4 min read

BOSTON (AP) – Forty years after Kathrine Switzer had to cut off her name – and fight off security – to run in the race, women will be out in front at the Boston Marathon.

It’s visible among the elite, who for the second year will get a 30-minute jump on the field so they don’t have to weave their way through the field and finish in a crowd of male stragglers. It’s visible among the top Americans, who have a bona fide contender in Deena Kastor and a supersized contingent competing for the U.S. marathon title.

It’s there in the throngs: a record 40 percent of the registered field is female for the 111th running of the world’s oldest annual marathon. (And it’s there out in space, too, where astronaut Sunita Williams will run the 26.2 miles on a treadmill at the international space station.)

“Women have gone from being excluded to being front and center, and that’s happened in my own lifetime,” said Switzer, who became the first official female competitor in 1967 when she entered under the name K.V. Switzer. “That’s not just running. That’s a social revolution.”

Switzer ran despite being told that marathoning wasn’t a very ladylike thing to do, that she would never get a husband in her baggy and sweaty running gear. She refused to remove her lipstick and go incognito; a race official tried to pull her bib number off at Mile 4.

It wasn’t until 1972 that Boston sincerely welcomed women, and another decade before they comprised as much as 10 percent of the field. This year’s 23,901 entries include 9,534 women – the most women ever to enter the race, even when organizers doubled the size for the 100th edition in 1996.

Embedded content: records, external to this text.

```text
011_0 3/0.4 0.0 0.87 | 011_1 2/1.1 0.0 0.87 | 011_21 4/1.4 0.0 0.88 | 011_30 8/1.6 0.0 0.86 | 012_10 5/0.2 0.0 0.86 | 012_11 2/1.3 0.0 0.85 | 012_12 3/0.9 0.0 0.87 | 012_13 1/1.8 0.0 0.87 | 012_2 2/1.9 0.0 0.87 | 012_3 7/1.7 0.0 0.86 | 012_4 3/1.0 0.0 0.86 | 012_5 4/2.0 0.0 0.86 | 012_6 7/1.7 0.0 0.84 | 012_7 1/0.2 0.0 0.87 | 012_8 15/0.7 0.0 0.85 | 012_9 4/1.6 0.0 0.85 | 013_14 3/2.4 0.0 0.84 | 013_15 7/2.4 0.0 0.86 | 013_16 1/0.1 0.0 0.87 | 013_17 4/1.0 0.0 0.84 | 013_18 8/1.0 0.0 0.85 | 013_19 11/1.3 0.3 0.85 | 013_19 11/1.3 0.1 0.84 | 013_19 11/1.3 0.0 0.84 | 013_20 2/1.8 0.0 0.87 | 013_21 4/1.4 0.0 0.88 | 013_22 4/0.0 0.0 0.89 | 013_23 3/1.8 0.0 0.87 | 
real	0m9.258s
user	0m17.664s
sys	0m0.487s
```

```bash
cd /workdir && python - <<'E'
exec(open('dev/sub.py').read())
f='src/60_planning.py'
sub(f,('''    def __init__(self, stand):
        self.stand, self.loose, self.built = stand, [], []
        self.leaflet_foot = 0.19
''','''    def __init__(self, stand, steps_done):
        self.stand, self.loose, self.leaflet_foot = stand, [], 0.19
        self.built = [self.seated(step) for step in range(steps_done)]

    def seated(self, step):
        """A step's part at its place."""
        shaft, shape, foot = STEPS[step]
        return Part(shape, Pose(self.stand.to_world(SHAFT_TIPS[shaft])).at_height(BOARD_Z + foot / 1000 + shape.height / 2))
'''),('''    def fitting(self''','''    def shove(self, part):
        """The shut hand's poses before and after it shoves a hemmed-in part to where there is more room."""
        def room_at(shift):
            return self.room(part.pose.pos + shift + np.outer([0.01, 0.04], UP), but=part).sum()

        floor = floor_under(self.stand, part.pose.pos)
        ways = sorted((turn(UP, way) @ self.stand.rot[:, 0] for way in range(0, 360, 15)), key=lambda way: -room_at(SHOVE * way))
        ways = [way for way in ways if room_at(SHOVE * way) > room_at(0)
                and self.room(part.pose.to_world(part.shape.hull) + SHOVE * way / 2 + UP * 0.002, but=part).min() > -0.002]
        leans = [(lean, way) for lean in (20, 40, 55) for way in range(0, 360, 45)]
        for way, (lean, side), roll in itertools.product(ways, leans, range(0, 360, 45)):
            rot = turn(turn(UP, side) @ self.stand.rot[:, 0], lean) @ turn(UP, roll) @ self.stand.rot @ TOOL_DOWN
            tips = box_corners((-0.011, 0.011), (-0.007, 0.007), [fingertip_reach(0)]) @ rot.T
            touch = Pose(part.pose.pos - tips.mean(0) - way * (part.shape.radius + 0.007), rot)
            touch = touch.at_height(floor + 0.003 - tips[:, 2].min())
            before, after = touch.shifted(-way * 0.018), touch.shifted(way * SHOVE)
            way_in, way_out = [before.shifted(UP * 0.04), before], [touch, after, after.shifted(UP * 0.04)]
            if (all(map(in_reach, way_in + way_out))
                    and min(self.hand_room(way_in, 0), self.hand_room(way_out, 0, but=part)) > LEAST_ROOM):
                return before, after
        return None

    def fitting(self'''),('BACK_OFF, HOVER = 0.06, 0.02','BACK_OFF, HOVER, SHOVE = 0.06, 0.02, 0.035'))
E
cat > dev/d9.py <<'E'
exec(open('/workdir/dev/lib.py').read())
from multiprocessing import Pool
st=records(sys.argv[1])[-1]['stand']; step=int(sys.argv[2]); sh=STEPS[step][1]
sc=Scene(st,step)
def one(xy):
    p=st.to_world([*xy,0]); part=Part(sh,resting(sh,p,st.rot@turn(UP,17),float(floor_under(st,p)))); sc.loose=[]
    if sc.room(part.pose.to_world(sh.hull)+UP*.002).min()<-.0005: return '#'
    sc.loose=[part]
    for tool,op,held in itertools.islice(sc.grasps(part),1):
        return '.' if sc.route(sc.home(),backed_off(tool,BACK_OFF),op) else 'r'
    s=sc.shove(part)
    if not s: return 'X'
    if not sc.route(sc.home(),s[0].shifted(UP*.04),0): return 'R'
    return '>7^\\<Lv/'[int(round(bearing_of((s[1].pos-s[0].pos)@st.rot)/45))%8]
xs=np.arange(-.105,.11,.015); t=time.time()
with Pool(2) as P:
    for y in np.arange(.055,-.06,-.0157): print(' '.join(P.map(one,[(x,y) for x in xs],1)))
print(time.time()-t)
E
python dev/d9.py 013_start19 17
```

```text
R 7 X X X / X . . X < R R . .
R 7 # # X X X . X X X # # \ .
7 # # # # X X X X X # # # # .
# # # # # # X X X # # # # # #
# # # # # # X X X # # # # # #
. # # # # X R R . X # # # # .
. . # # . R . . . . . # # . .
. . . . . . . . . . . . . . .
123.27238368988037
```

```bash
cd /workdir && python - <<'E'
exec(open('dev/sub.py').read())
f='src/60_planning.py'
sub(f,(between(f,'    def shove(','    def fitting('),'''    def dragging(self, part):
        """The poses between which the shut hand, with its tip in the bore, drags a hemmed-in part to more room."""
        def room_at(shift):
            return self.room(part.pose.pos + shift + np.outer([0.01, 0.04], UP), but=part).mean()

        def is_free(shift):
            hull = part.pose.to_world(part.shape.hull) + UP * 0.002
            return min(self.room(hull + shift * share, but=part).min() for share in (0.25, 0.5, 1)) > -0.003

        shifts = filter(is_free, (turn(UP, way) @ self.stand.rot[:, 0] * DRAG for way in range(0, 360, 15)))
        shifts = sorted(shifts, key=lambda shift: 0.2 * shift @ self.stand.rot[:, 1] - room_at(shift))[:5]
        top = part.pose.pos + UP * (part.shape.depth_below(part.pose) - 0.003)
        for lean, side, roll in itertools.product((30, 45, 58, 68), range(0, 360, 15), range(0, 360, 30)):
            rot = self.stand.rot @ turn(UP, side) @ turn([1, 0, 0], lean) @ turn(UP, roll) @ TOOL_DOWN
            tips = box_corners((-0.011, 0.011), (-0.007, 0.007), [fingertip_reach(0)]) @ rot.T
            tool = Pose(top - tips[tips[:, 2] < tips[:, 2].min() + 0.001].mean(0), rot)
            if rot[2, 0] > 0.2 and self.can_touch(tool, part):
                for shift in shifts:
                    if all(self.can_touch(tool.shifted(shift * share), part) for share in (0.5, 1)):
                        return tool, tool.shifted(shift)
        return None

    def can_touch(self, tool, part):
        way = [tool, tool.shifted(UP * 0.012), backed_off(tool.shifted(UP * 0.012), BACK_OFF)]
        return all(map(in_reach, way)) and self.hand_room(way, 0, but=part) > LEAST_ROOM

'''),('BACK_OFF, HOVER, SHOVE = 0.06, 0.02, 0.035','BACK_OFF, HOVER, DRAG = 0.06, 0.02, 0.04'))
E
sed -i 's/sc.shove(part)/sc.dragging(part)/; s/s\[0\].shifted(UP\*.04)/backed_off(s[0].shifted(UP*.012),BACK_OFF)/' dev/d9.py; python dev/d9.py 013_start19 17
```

Among them will be the top three marathoners in the world – winners of the Boston, London and New York Marathons: Kastor, the 2004 Olympic bronze medalist who broke 2 hours, 20 minutes to win in London last year; defending Boston champion Rita Jeptoo, and last year’s runner-up Jelena Prokopcuka.

Jeptoo, of Kenya, edged the Latvian by just 10 seconds in Boston in 2006 – the closest finish in the history of the women’s race. Prokopcuka came back in New York last fall to beat both Jeptoo and Kastor while winning her second consecutive title there.

And while field is strong at the top, it’s deep with Americans – twice as many as usual – who have come to compete for the national title and an extra $25,000 bonus. It’s the first time the U.S. championships will be held in Boston – a precursor to next year’s Olympic trials, which will be contested on a special, loop course the day before the regular race.

“This is going to be the best practice we can have for the trials,” Melissa White, who was the fourth-fastest American in Chicago last year with a marathon debut of 2:39:21, said Saturday. “This is what it’s going to be like next year: Just women out there.”

Following the women onto the course will be a men’s field that features the winners of the last three Boston races and 2006 runner-up Benjamin Maiyo. Kenyan Robert Cheruiyot, who won last year and in 2003, also won in Chicago last year bouncing gruesomely across the pavement when he raised his hands to celebrate and slipped on the slick finish line.

No American has won in Boston since Lisa Larsen-Weidenbach in 1985, before the addition of prize money brought in the top international fields. No American man has won since Greg Meyer in 1983; 12 times since then there have been no Americans in the top 10.

Last year, the men had a breakthrough of sorts with five finishers in the top 10, including Nos. 3, 4 and 5. With Kastor among the top contenders, this could be the year for the U.S. women in Boston.

“There’s definitely a resurgence in American distance running,” Kastor said. “It’s great to be a part of it, being able to displace the Kenyans and Ethiopians on award stands, being able to know that we can run with the best in the world if we prepare for it.

“I think if we can all offer a little bit of inspiration to the next person that that will continue to grow this sport. … It’s going to take a while longer, but I think you’ll see that this sport is going to be one of the greatest in our country soon enough.”

Kastor ran the fastest marathon in the world by a woman last year, winning London in 2:19:36 to improve her own American record. She also won Chicago in 2005 and took bronze at the Athens Games – the first U.S. Olympic medal in the event since Joan Benoit won the inaugural women’s run in 1984.

But the native of Waltham, just north of the off the Boston route, hadn’t ever run in the world’s oldest annual marathon, choosing instead to chase goals like fast times or Olympic titles that led her to avoid her hilly, hometown course.

“Your passions unfold as the years tick on,” she said. “Breaking 2:20, or winning the Boston Marathon was more of a dream going back. But as I matured as an athlete, they became more realistic. Winning Boston is what I’m really focused on this year. It just seems like a screaming goal to me, not only run Boston, but to win it.”